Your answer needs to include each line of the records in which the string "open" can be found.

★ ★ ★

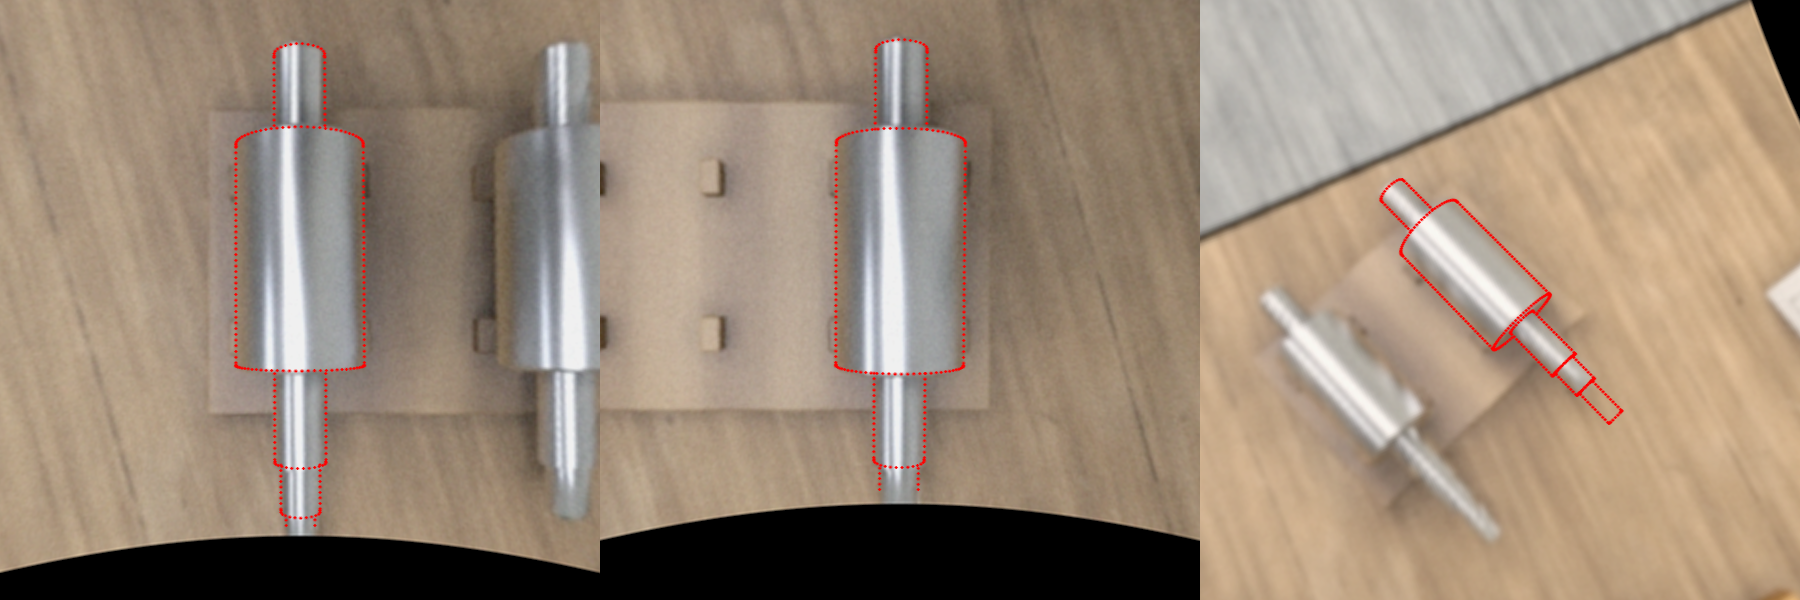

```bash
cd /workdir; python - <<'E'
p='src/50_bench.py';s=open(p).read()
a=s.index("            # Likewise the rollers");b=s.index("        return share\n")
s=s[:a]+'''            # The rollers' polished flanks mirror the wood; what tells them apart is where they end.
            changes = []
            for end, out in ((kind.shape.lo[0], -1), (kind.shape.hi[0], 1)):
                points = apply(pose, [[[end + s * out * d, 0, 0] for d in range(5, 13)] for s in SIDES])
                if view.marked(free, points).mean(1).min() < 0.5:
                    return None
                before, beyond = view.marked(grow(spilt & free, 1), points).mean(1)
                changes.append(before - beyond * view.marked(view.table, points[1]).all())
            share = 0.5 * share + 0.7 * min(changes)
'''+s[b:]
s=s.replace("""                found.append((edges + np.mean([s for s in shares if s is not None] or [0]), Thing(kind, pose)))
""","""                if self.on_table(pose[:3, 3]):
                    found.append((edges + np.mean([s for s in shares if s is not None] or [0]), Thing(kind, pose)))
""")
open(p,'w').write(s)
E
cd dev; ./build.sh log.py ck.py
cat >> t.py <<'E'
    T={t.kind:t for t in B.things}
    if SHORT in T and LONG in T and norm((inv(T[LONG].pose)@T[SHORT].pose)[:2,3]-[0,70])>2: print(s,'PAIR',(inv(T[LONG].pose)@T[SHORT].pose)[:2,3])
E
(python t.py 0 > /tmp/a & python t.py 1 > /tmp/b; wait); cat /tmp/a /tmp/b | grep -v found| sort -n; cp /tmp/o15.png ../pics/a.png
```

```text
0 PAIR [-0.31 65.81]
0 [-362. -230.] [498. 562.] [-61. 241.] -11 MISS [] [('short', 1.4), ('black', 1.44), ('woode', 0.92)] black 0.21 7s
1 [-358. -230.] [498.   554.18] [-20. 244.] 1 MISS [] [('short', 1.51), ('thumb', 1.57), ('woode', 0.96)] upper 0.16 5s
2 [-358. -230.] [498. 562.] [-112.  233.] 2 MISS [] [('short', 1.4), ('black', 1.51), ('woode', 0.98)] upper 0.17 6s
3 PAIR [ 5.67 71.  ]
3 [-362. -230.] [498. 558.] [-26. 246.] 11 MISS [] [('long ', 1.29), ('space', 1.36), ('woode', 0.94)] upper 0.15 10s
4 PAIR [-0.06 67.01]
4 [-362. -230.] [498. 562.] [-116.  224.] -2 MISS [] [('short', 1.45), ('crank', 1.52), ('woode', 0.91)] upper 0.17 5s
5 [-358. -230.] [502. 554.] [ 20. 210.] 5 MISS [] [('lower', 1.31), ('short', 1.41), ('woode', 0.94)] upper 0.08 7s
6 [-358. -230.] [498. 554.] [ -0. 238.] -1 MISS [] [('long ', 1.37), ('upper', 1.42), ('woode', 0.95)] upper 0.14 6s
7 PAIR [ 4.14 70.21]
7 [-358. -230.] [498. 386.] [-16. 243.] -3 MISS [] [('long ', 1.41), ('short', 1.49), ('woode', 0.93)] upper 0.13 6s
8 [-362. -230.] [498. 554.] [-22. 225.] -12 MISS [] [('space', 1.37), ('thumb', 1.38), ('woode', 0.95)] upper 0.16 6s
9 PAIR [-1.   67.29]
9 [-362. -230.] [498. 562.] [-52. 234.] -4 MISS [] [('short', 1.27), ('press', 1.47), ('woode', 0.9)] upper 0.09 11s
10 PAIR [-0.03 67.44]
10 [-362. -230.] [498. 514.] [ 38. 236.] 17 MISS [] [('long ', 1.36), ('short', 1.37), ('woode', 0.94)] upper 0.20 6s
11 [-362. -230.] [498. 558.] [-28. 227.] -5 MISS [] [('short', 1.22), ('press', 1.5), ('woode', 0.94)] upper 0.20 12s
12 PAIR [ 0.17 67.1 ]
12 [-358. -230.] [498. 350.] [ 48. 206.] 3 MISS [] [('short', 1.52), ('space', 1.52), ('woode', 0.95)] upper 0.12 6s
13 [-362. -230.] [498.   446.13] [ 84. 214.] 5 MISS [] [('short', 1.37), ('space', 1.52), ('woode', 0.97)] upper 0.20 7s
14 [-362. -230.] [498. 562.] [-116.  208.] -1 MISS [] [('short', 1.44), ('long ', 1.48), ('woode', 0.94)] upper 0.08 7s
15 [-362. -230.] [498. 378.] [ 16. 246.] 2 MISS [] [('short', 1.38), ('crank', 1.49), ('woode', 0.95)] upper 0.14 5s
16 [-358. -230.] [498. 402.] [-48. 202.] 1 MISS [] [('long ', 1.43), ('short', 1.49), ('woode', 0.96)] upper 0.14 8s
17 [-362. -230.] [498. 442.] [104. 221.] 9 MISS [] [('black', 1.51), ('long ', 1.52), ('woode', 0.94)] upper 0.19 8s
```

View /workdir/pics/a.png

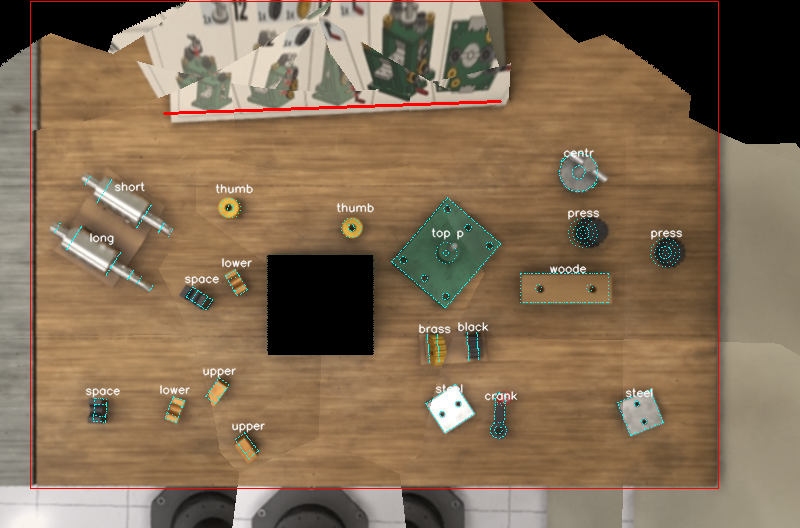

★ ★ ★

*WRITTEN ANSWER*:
p='src/50_bench.py';s=open(p).read()
open(p,'w').write(s)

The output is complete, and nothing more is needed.